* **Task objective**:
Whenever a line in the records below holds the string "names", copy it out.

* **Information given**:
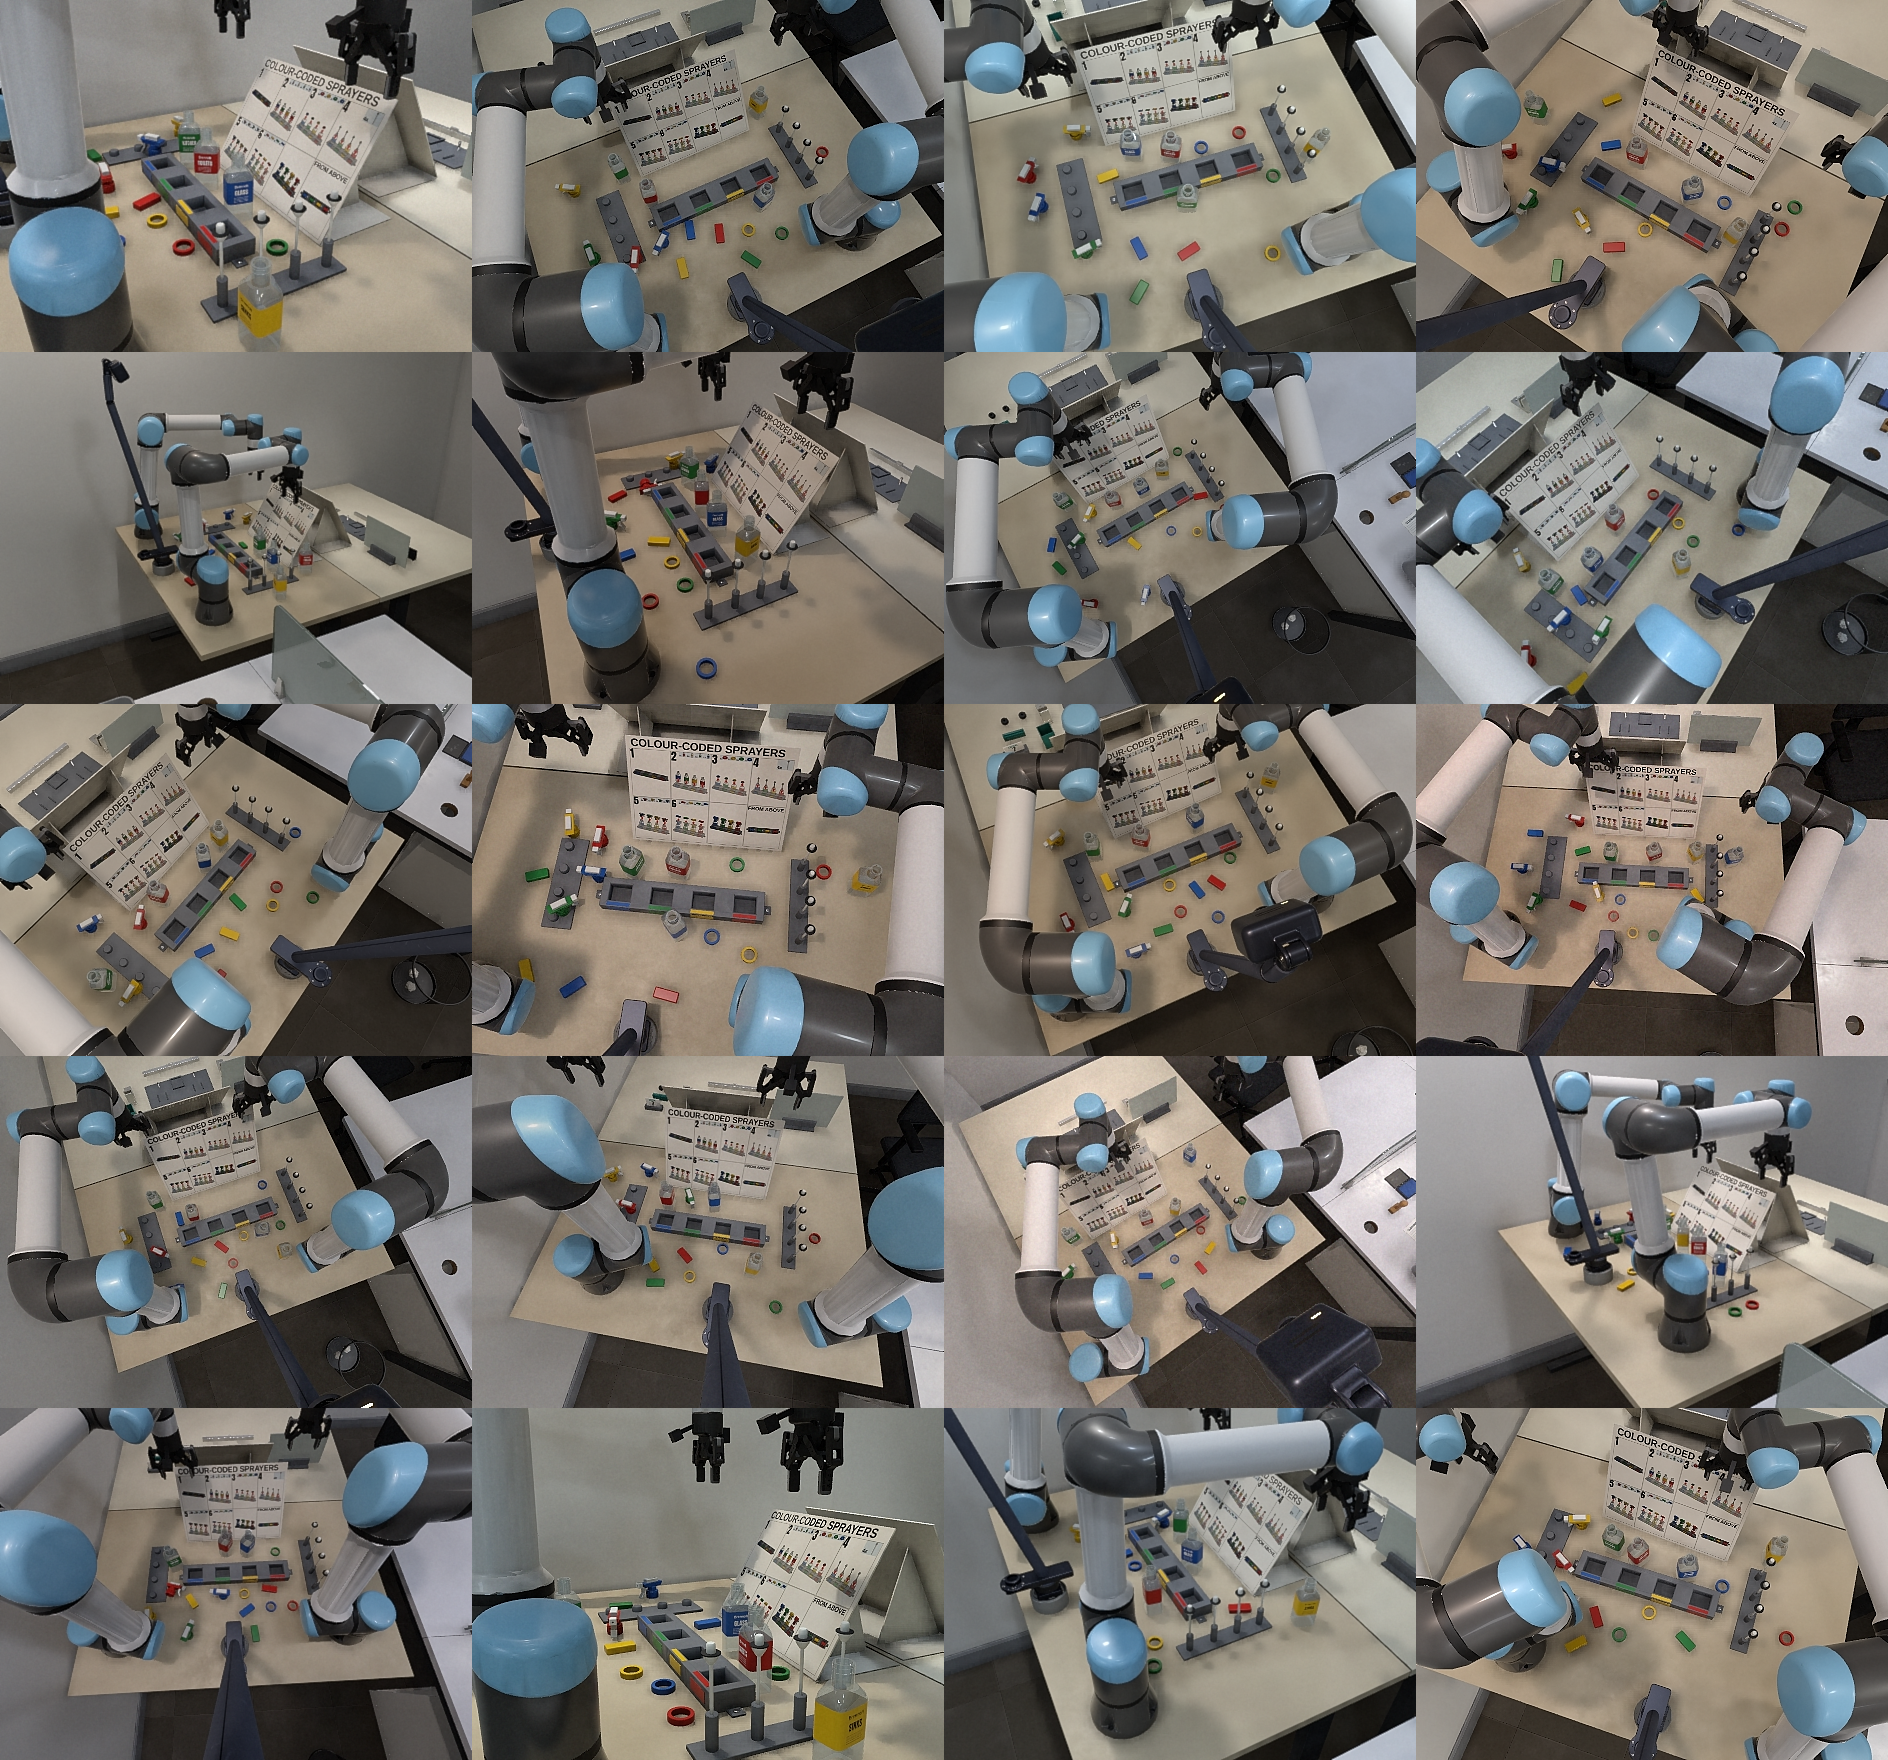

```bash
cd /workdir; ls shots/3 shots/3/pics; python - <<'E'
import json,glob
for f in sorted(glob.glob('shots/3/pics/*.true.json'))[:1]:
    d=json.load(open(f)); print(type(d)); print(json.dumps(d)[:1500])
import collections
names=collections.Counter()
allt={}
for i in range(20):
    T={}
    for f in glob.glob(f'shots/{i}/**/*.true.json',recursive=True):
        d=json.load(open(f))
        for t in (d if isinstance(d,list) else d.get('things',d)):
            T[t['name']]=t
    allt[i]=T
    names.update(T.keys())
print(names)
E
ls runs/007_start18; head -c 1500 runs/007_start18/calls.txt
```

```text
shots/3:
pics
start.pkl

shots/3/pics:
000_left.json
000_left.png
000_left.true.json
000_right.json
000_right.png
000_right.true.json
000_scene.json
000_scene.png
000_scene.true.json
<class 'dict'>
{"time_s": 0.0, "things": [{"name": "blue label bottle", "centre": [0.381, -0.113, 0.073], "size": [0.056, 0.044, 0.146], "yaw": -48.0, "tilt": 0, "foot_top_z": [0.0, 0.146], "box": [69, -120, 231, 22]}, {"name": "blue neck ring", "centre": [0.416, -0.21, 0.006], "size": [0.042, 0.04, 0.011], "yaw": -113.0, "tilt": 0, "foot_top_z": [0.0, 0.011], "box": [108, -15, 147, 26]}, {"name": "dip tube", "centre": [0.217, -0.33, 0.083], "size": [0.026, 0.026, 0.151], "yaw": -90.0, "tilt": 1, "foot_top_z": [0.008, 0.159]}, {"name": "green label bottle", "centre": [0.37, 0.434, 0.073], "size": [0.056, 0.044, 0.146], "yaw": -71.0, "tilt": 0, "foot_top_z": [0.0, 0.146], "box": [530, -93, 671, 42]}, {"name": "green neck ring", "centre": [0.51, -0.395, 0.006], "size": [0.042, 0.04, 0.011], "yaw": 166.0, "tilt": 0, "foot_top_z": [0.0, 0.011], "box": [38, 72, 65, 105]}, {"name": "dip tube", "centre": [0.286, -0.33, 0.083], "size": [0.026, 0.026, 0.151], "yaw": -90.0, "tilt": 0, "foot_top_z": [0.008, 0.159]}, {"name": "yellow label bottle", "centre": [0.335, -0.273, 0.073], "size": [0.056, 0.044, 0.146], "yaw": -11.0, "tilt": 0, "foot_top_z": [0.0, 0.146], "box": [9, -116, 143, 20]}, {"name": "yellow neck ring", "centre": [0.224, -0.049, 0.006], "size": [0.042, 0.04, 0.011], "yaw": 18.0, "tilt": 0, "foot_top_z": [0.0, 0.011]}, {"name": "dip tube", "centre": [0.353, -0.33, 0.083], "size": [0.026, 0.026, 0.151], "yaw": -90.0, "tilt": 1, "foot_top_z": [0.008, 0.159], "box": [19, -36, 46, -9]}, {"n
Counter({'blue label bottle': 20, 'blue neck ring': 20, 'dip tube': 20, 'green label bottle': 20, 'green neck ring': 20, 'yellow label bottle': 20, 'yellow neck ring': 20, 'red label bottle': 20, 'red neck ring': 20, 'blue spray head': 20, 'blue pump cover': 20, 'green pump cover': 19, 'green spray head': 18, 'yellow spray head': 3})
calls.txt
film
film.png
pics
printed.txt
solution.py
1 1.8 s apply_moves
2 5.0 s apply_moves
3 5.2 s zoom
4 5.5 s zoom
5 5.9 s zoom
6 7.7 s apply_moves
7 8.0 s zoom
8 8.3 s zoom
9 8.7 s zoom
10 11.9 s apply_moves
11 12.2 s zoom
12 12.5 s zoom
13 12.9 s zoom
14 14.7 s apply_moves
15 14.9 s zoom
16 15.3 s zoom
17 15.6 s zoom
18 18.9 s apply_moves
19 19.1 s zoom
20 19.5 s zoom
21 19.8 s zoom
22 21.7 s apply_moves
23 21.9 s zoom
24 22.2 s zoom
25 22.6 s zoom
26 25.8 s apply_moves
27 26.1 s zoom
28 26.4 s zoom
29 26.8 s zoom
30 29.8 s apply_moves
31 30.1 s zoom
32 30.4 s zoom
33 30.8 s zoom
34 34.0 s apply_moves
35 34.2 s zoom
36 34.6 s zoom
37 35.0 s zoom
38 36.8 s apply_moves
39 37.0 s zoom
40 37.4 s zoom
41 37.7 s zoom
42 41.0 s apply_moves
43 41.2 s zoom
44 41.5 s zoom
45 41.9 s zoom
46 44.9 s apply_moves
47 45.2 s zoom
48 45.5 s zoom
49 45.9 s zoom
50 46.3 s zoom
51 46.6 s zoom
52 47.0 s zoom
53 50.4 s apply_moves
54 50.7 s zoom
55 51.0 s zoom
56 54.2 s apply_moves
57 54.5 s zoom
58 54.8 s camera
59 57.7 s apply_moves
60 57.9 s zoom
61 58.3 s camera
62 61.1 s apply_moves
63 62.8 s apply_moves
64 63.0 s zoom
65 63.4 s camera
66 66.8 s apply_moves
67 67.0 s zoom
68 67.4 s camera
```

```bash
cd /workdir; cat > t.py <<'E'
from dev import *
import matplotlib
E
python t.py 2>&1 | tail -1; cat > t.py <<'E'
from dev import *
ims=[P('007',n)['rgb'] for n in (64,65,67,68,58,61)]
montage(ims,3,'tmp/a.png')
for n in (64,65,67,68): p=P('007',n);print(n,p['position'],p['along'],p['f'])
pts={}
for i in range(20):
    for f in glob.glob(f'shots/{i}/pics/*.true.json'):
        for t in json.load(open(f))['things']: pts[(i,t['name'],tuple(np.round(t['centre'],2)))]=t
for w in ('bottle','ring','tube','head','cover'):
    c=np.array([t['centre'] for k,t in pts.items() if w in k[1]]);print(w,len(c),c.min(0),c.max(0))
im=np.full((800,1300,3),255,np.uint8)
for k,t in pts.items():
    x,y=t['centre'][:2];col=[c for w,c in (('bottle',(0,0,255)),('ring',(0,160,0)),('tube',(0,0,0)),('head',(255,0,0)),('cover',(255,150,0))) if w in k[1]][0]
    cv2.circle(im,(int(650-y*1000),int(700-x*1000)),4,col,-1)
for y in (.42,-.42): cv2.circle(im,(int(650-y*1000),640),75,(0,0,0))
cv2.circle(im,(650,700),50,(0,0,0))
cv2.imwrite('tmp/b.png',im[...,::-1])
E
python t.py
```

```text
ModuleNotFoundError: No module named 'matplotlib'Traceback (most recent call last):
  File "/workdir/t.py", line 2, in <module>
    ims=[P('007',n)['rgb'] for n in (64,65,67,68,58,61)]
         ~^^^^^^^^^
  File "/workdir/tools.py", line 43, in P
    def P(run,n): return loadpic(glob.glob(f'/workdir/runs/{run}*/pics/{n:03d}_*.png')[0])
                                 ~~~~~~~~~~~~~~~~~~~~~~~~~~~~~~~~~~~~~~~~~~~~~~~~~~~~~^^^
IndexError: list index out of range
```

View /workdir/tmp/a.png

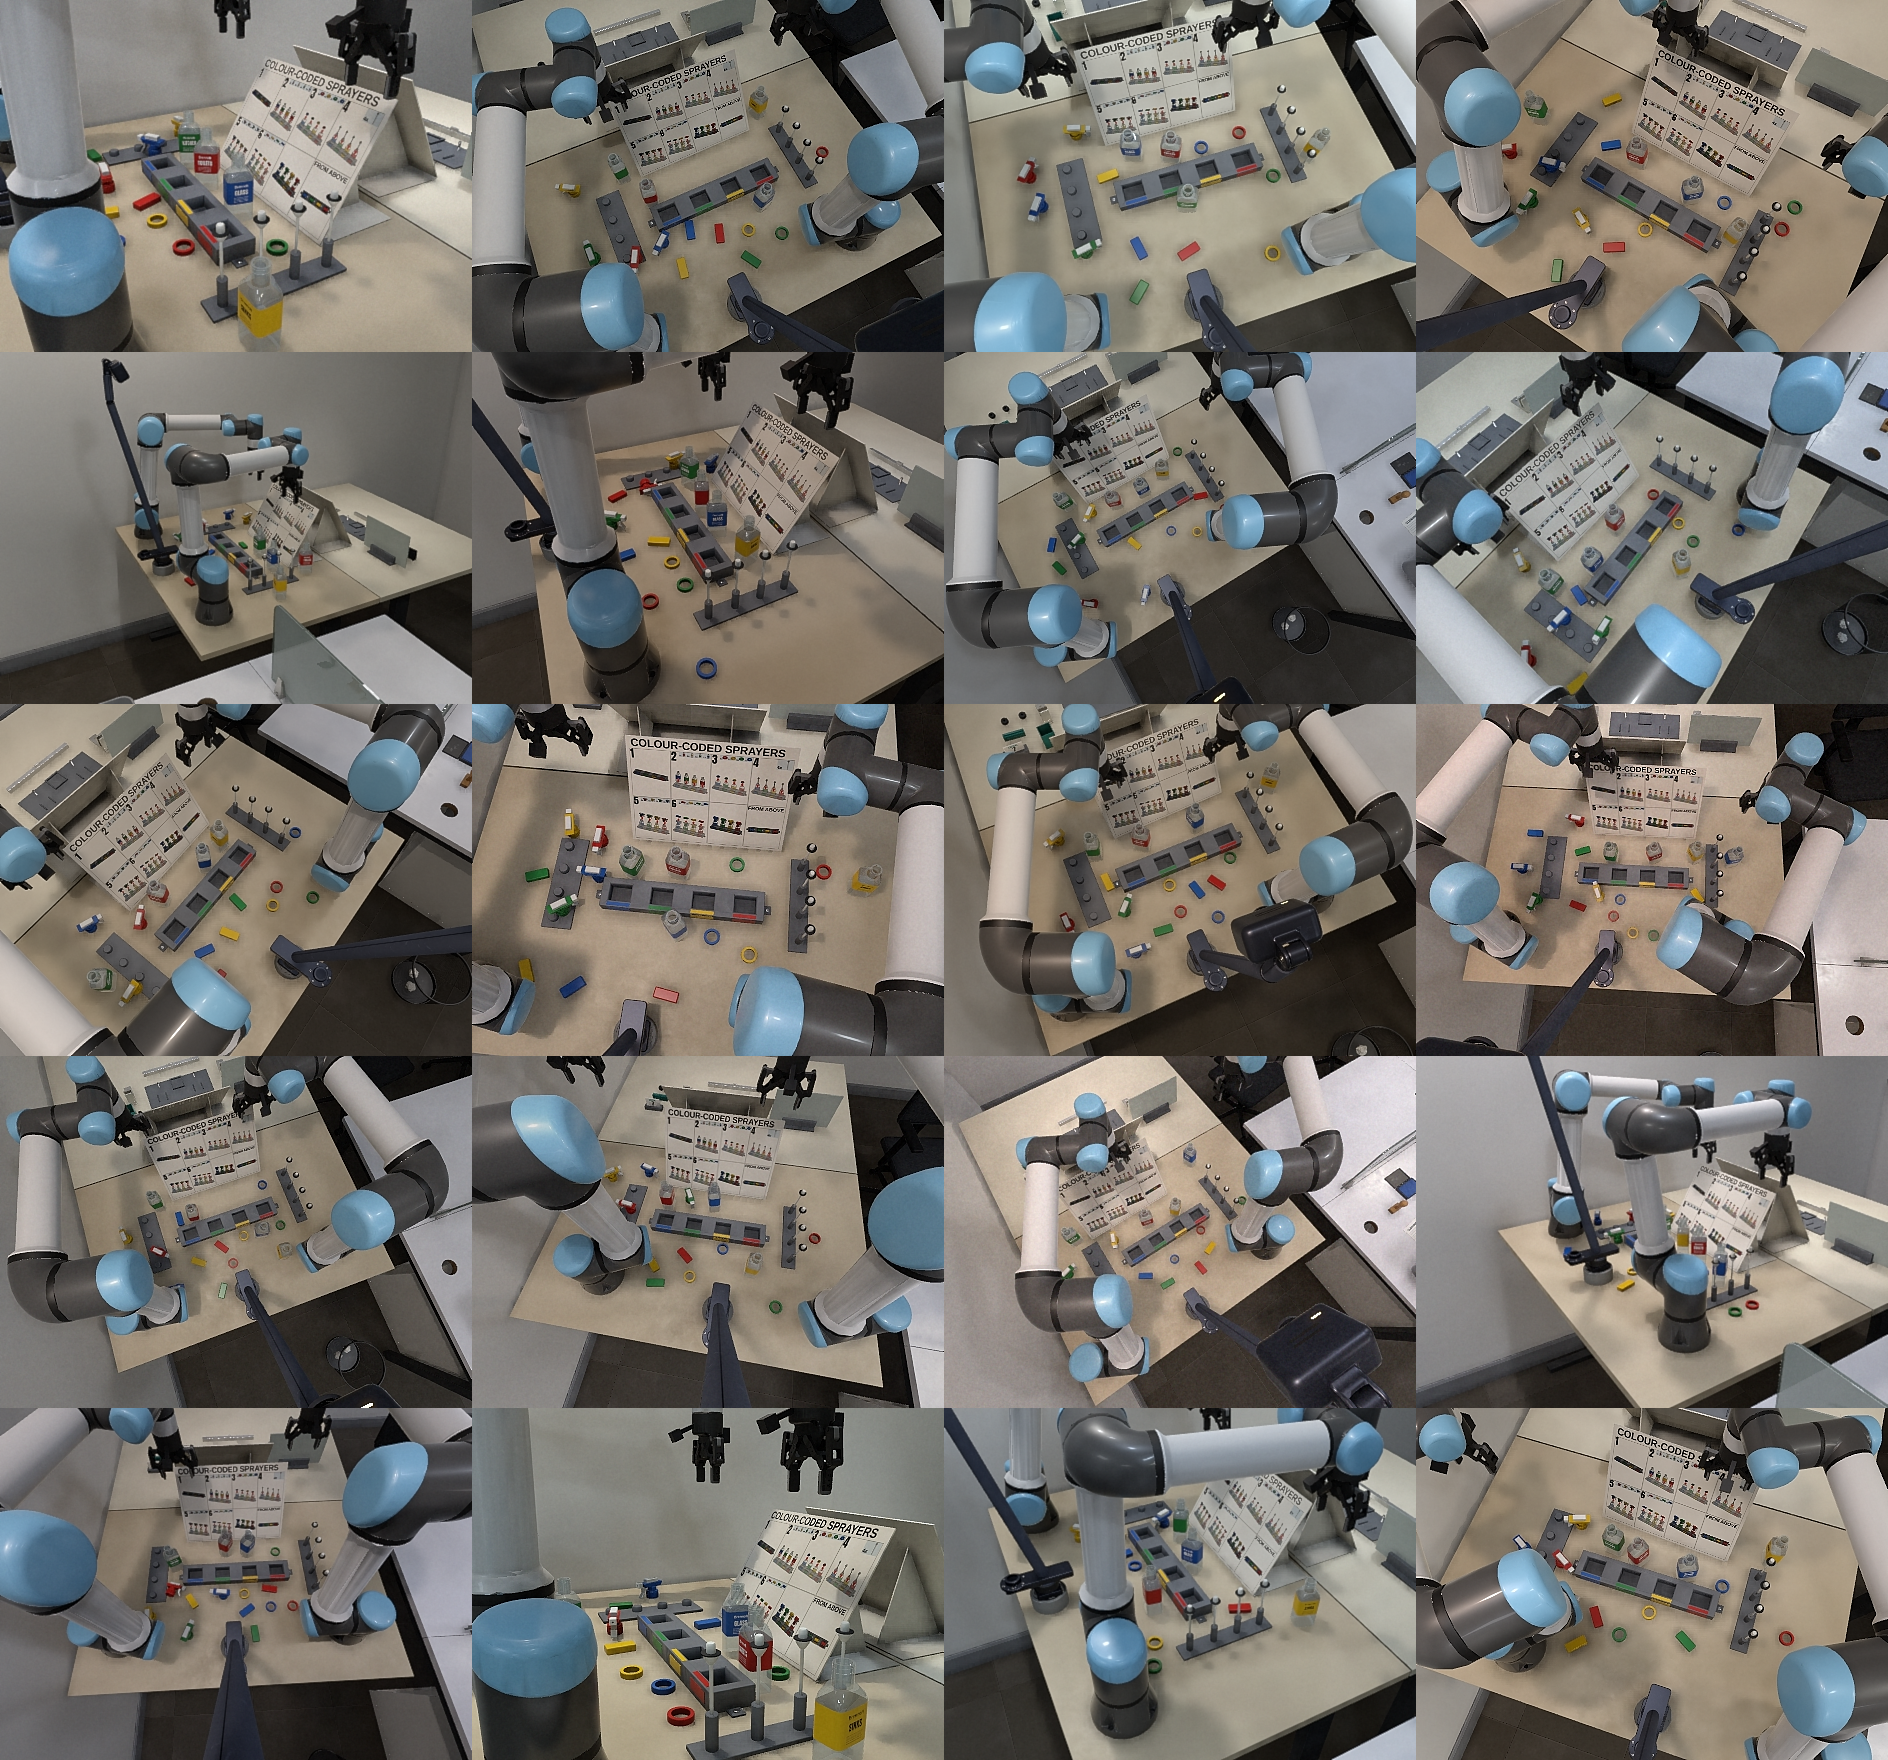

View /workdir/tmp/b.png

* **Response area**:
names=collections.Counter()
    names.update(T.keys())
print(names)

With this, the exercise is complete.